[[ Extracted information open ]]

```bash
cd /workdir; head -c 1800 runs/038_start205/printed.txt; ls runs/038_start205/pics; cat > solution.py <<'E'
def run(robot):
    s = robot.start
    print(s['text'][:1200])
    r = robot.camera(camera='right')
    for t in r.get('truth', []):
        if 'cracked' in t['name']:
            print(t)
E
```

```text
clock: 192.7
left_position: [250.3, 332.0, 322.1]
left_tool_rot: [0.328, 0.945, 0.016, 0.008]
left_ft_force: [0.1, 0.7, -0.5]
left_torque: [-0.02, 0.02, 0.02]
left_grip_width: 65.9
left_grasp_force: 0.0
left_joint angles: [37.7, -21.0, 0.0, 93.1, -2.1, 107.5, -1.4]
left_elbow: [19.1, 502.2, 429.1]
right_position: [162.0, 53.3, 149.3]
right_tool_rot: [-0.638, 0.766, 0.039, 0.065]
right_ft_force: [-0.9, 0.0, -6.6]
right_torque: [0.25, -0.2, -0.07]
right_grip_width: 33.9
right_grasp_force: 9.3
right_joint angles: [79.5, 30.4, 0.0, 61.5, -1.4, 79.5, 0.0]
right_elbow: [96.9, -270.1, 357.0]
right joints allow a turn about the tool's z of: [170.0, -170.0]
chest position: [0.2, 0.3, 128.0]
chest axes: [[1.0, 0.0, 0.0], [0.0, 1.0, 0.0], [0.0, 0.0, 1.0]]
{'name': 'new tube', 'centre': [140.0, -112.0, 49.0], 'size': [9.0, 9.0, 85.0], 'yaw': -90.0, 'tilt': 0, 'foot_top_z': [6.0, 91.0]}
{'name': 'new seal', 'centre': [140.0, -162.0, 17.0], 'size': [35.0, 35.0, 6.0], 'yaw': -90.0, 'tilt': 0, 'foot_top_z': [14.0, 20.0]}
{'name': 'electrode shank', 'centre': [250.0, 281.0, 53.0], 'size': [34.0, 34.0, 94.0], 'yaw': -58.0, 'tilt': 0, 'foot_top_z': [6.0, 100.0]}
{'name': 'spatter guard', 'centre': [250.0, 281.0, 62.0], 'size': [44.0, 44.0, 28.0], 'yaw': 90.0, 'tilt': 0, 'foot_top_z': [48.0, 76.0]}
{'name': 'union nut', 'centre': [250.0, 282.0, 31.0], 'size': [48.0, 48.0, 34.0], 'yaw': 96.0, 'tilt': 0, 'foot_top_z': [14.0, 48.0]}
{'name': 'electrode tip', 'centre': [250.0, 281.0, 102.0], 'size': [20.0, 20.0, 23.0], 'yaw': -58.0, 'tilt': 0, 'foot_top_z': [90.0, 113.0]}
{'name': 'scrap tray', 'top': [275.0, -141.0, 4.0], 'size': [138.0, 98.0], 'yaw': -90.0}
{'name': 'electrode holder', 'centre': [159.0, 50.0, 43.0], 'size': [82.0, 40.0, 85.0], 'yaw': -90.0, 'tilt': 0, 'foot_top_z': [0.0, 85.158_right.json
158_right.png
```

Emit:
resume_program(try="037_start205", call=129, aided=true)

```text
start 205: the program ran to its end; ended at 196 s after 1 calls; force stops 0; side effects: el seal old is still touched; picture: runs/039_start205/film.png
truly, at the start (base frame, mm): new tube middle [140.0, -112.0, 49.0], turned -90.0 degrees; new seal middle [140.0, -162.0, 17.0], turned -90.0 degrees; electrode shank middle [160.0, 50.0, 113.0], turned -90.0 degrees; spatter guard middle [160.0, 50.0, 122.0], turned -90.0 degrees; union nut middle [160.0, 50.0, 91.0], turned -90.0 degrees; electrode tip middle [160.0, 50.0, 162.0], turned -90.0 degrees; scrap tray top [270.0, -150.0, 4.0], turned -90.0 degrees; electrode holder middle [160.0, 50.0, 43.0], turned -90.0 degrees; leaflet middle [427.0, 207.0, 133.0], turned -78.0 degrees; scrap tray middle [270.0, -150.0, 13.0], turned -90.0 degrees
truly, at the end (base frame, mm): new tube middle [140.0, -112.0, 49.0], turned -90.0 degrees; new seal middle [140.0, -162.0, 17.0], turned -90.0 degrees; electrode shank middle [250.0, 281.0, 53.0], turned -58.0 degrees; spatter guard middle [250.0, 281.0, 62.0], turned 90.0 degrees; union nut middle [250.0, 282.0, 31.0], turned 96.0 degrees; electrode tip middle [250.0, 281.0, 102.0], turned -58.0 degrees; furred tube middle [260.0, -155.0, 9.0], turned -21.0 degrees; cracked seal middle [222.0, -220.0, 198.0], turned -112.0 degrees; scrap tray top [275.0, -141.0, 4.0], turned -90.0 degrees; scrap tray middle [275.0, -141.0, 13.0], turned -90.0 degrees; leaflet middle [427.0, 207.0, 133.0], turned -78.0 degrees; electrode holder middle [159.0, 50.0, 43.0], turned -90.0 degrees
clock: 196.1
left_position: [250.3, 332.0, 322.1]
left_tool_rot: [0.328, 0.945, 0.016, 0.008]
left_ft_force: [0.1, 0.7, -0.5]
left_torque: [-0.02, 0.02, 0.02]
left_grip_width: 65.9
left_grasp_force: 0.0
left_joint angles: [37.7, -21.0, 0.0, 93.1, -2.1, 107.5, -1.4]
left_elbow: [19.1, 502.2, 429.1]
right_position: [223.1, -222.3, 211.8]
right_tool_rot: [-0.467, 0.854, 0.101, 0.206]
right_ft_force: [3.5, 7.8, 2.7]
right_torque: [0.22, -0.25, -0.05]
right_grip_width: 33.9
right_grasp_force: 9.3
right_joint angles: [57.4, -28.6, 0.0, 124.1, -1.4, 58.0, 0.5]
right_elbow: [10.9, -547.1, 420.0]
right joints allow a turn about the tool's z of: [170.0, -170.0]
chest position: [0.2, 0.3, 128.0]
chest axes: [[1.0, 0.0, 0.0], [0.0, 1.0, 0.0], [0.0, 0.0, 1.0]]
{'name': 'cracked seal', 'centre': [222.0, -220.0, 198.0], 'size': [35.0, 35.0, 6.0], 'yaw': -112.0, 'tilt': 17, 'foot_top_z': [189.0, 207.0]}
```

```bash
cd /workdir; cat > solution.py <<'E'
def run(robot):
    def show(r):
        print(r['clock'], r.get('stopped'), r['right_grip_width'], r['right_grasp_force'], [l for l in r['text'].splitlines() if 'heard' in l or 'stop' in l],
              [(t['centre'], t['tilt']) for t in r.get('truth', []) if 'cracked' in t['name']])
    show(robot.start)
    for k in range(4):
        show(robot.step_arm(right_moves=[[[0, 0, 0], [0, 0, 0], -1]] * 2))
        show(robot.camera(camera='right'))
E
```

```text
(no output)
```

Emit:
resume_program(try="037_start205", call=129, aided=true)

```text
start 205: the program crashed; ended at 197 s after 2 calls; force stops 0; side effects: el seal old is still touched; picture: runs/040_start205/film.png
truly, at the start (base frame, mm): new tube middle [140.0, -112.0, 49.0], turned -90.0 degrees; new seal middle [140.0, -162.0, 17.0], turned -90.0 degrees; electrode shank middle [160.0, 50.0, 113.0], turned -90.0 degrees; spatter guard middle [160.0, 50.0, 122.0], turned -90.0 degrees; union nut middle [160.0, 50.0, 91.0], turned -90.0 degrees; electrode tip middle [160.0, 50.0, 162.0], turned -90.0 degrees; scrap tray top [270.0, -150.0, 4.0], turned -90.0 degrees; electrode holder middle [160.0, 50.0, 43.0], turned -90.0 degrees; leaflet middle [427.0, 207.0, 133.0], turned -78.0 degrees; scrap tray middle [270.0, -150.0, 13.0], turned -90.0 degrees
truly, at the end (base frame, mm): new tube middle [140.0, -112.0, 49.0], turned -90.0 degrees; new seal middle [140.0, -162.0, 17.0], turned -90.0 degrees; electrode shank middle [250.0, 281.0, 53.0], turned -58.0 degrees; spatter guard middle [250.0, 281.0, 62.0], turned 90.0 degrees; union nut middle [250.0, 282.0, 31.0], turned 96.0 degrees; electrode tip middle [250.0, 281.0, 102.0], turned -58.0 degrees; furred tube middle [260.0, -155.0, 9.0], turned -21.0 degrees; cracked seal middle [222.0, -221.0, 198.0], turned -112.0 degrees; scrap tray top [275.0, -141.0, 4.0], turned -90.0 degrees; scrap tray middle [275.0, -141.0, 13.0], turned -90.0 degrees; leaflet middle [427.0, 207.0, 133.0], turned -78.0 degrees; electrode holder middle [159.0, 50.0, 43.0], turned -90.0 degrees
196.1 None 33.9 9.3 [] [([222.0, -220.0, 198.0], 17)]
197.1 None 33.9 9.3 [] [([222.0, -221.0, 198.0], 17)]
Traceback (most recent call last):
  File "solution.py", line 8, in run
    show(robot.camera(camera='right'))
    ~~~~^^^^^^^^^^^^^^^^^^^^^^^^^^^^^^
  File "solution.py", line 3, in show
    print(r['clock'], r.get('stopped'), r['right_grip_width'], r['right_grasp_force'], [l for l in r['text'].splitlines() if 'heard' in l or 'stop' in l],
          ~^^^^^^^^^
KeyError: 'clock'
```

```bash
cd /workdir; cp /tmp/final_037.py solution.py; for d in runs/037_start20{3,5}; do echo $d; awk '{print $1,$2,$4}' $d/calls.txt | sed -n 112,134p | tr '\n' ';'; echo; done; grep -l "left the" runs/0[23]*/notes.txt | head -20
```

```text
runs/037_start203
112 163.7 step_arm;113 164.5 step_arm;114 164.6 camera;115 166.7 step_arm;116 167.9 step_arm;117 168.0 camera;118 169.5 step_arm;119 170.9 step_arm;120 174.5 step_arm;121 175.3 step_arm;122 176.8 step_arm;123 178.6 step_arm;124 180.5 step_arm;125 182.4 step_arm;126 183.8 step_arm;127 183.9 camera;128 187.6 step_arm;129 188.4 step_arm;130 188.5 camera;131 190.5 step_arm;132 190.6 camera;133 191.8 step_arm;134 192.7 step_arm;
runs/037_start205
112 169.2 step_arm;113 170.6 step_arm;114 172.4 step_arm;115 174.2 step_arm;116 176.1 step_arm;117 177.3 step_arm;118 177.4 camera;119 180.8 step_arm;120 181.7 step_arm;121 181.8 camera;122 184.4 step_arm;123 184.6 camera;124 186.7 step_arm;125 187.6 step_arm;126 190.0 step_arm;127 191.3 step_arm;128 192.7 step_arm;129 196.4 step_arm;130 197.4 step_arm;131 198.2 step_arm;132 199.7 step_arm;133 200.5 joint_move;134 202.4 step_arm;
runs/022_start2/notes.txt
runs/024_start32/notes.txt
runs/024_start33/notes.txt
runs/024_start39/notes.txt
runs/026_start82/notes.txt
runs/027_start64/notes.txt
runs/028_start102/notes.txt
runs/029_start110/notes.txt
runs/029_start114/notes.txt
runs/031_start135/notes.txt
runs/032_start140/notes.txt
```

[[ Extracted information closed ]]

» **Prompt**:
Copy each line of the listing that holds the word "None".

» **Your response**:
196.1 None 33.9 9.3 [] [([222.0, -220.0, 198.0], 17)]
197.1 None 33.9 9.3 [] [([222.0, -221.0, 198.0], 17)]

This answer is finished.